I’m suddenly aware Josh has been talking while I’ve been lost in my thoughts.

“... and since I’ve been home from New York,” Josh is saying, “a delivery service has been bringing me gourmet meals every few days.” He grabs my hand, leads me to his refrigerator, and opens the door to reveal four neatly stacked see-through containers. “Nothing but lean proteins and greens. Everything low in saturated fats; no simple carbs; all calorie counts precisely calibrated for my weight and fitness goals. All courtesy of the one and only Jonas Patrick Faraday.”

“Jonas orders your meals?”

Josh rolls his eyes. “He kept giving me shit about my burgers and fries and Doritos and I was like, ‘Dude, I travel too much to think about eating right all the time—leave me the fuck alone.’ Next thing I knew, these meals started showing up.” He chuckles. “The dude’s like having a fucking wife, I swear to God—he’s such a nag.

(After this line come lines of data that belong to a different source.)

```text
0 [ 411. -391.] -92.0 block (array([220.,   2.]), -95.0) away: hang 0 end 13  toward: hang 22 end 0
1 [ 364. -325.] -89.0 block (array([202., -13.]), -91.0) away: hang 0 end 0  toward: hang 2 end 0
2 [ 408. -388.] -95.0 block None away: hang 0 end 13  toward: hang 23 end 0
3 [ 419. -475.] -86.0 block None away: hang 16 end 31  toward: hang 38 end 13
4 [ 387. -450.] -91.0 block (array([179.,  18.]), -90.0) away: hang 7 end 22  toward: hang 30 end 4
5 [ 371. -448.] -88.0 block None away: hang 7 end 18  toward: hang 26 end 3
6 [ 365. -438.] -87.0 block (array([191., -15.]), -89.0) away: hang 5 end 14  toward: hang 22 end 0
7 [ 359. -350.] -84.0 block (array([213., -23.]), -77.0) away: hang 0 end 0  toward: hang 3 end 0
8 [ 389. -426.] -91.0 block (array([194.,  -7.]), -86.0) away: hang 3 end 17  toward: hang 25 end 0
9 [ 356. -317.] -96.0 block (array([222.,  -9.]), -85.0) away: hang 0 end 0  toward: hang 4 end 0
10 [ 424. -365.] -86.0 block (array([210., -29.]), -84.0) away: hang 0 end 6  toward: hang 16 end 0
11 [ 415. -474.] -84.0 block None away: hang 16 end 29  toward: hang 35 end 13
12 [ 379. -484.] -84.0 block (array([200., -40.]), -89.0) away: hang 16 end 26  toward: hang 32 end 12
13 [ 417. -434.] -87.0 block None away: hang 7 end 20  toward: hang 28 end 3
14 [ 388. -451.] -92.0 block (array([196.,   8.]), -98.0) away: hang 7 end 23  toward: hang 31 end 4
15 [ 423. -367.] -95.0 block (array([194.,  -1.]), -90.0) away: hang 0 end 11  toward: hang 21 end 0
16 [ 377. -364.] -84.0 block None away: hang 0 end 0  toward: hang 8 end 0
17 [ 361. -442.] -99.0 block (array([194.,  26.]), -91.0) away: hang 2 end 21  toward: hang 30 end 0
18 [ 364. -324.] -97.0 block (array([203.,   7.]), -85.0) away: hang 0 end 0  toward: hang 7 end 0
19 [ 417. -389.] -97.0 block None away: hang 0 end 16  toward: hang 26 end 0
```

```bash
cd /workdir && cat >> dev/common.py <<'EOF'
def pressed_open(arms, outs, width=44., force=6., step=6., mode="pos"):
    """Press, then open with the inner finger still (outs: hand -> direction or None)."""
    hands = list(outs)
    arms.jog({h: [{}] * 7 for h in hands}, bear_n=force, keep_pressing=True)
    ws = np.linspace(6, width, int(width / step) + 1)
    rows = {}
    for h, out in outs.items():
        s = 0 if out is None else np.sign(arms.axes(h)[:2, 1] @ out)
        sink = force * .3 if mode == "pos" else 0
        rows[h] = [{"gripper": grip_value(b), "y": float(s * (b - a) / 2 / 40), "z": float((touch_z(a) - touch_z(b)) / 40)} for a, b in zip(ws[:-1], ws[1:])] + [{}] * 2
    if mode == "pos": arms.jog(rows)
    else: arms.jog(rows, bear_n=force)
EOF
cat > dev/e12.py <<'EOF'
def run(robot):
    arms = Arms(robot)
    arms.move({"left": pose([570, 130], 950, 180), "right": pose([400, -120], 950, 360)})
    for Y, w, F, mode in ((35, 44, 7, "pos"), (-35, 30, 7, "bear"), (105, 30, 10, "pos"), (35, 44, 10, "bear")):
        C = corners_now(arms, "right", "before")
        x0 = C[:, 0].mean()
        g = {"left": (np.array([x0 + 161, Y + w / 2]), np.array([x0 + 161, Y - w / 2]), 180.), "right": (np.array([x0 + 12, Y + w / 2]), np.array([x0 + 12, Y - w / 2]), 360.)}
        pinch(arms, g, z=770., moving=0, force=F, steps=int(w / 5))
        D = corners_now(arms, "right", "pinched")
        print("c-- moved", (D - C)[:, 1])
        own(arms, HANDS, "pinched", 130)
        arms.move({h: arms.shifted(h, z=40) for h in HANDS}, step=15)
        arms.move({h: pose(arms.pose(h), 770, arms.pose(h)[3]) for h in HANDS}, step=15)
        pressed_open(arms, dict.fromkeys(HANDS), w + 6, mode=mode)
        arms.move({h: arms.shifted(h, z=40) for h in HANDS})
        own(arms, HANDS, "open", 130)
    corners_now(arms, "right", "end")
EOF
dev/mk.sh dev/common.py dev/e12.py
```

I haven’t eaten any of ’em yet as an act of protest.”

“Is that what you think a wife does? She nags her husband about what he eats?”

“Yeah, you know, like that cliché line? ‘Take my wife, please.’”

I roll my eyes. “Wives get such a bad rap.”

“Well, shit, I dunno. I have no idea what a wife does—I’ve never actually witnessed one in its natural habitat.”

“Are we talking about a human or a water buffalo?”

Josh chuckles. “Cut me some slack. My mom died when I was little; my uncle’s wife died before I was born; and my best friends are either single or in what I’d call non-permanent relationships.”

I make a face. I didn’t mean to be insensitive about Josh growing up without a mom or any maternal influences. I didn’t even think about that when I made my snarky comment.

“Plus,” Josh adds, seemingly unfazed by my comment, “and most importantly: there were no wives on Full House.”

“I’m sorry, Josh,” I say softly. “I didn’t think. I keep forgetting.”

He waves his hands like I’m totally missing his point. “Forgetting what? It is what it is. Long time ago. No worries. I’m just saying I’ve never witnessed an actual wife up close, that’s all. I don’t know what women are really like if you actually live with one.”

I’m suddenly starkly aware of just how different my childhood was from Josh’s. I can’t wrap my head around how disconnected and isolating—and masculine—his upbringing must have been. No wonder he has no freaking idea about marriage and relationships.

“Lori Loughlin,” I say.

“Huh?”

“Lori Loughlin. She played Uncle Jessie’s wife in the later seasons of Full House.”

“Oh yeah,” Josh says. “I forgot about her. I kinda stopped watching by then.”

“Oh. Well, she didn’t nag. She was happy and funny and supportive. That’s what a real wife is like.”